In summary
Democratic former House Speaker Nancy Pelosi still wants her old job back, telling a San Francisco forum: “I say this immodestly, but I want women to be immodest in this way: I’m a master legislator. Nobody wants to sit across the table from me.”
In downtown San Francisco today, House Minority Leader Nancy Pelosi reconfirmed—as she’s been saying for months—that she wants her old job back. Her bid seems to guarantee that regardless of which party emerges victorious in the November midterm elections, the favored contender to become Speaker of the House will be a Californian.
“I say this immodestly, but I want women to be immodest in this way: I’m a master legislator. Nobody wants to sit across the table from me,” she said at a lunchtime event sponsored by the Public Policy Institute of California. “I think I’m probably the best person for the job.”
Current GOP Speaker Rep. Paul Ryan is stepping down this fall, leaving the nation’s third-ranking political office open. His most likely replacements: either Republican House Majority Leader Rep. Kevin McCarthy from Bakersfield or Pelosi, who was speaker from 2007 to 2011—attaining the highest political office held by a woman in U.S. history.
And with polling and prognosticators predicting a political “blue wave” of anti-Trump fervor, the smart money may be on Pelosi.
Liberal, wealthy and from bluest San Francisco, Pelosi is a favorite foil of Republican candidates and strategists hoping to depict the Democratic Party as out of touch and dominated by effete, coastal elites.
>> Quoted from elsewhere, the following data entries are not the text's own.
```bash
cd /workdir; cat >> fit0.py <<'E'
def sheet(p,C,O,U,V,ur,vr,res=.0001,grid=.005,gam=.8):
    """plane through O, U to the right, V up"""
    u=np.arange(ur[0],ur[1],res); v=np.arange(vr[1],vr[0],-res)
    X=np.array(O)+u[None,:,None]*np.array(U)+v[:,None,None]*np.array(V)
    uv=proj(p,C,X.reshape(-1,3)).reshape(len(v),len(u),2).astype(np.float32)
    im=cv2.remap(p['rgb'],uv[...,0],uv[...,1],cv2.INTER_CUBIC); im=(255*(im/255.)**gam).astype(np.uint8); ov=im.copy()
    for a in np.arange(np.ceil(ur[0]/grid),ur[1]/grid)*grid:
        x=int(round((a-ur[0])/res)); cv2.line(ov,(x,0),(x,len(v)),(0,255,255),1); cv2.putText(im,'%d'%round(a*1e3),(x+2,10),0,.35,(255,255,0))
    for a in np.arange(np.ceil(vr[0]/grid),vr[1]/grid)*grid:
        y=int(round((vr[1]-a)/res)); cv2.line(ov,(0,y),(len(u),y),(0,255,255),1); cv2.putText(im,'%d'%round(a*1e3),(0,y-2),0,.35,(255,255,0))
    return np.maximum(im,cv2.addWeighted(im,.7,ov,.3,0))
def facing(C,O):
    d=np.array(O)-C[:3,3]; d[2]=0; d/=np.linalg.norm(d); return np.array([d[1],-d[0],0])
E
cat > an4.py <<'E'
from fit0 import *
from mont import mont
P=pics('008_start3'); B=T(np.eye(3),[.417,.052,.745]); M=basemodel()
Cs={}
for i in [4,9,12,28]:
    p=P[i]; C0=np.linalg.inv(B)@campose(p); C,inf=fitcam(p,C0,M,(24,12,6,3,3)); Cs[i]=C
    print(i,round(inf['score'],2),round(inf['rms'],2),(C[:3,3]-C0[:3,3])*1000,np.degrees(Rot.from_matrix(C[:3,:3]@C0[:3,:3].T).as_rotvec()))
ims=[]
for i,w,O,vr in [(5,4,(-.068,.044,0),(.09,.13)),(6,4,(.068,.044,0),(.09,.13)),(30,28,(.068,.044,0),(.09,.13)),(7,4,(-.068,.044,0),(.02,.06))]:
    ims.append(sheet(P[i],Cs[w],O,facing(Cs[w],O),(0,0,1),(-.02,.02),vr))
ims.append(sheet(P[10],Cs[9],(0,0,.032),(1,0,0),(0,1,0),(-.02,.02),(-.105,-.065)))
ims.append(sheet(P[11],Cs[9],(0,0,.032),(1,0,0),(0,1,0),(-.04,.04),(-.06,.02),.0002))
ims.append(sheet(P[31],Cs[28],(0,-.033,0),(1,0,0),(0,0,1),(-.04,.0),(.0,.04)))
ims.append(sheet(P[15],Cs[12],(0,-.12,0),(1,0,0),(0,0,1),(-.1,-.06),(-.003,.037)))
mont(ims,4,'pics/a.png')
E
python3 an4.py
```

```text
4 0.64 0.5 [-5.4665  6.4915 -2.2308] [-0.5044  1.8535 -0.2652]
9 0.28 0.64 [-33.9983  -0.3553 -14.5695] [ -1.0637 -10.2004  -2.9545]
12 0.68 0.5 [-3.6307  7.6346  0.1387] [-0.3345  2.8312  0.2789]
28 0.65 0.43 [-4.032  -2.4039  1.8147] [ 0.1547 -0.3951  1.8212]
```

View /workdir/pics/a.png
She’s been cast as a villain in political ads for many GOP candidates running for Congress, and a growing number of Democrats in close races have said they would not support her for speaker again, calling for the party to infuse itself with younger leaders. She has publicly signaled that she won’t press fellow Democrats for their support yet, declaring: “I say to candidates: Do whatever you have to do, just win, baby.”
But today Pelosi did her best to present her party as a high-minded, bipartisan-inclined, and pragmatic alternative to the status quo.
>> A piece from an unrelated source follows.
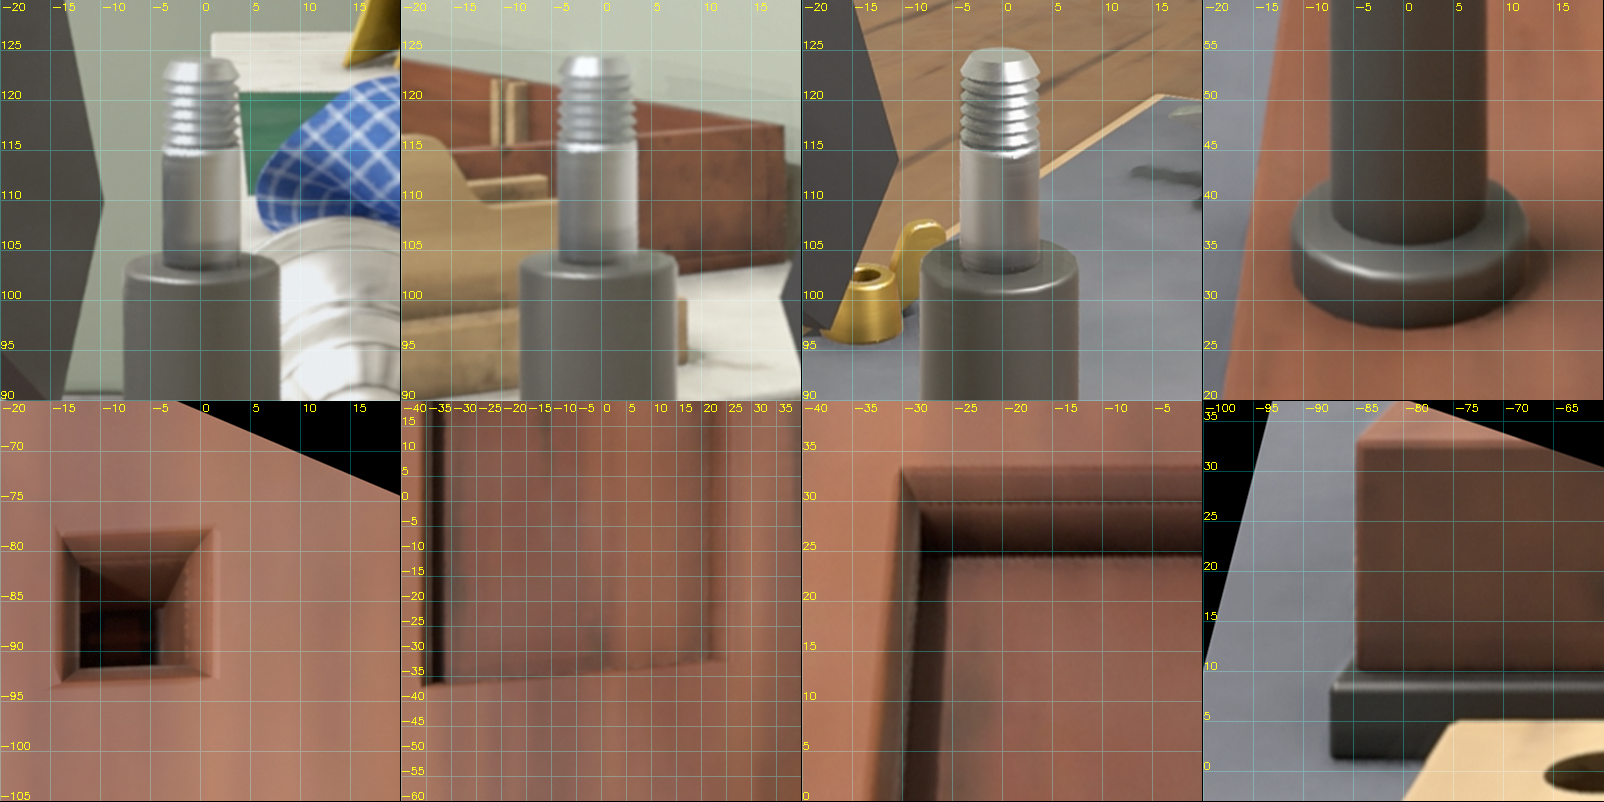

She quoted President Ronald Reagan and spoke favorably of President George W. Bush. She promised to protect Medicare, Medicaid, and the Affordable Care Act while decrying the “unfortunate” federal tax law changes. And she vowed to restore an environment of comity on Capitol Hill should the Democrats win the House and should she become its leader.
“What we will be about is not treating Republicans the way they treat us,” she said.
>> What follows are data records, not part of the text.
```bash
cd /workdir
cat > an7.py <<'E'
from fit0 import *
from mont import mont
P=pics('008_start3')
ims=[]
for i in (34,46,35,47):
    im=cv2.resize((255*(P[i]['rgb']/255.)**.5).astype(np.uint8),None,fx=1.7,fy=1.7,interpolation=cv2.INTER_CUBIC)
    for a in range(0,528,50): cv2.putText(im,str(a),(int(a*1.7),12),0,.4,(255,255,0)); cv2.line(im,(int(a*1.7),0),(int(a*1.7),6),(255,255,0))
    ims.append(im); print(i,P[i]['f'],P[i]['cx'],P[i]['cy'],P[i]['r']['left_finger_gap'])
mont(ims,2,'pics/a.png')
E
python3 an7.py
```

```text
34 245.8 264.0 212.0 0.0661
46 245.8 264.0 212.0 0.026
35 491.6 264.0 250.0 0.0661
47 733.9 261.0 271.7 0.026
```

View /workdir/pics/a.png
At the same time, she stepped back from the more controversial policy positions advanced by progressives within her party. She swatted down proposals to abolish the Immigrant and Customs Enforcement agency (“that’s probably popular here, but it isn’t what we should be doing as a nation”) and questioned the realism of moving to a national single-payer health insurance system, though she was careful not to dismiss the idea entirely. Earlier in the day, she said that impeaching the president should not be a political priority for the party.
Even if Democrats net the 23 necessary congressional districts needed to reclaim control of the House, Pelosi may not be a shoe-in to replace Ryan. As the Los Angeles Times reported in June, Democrats in many of California’s most competitive seats have been reluctant to endorse her.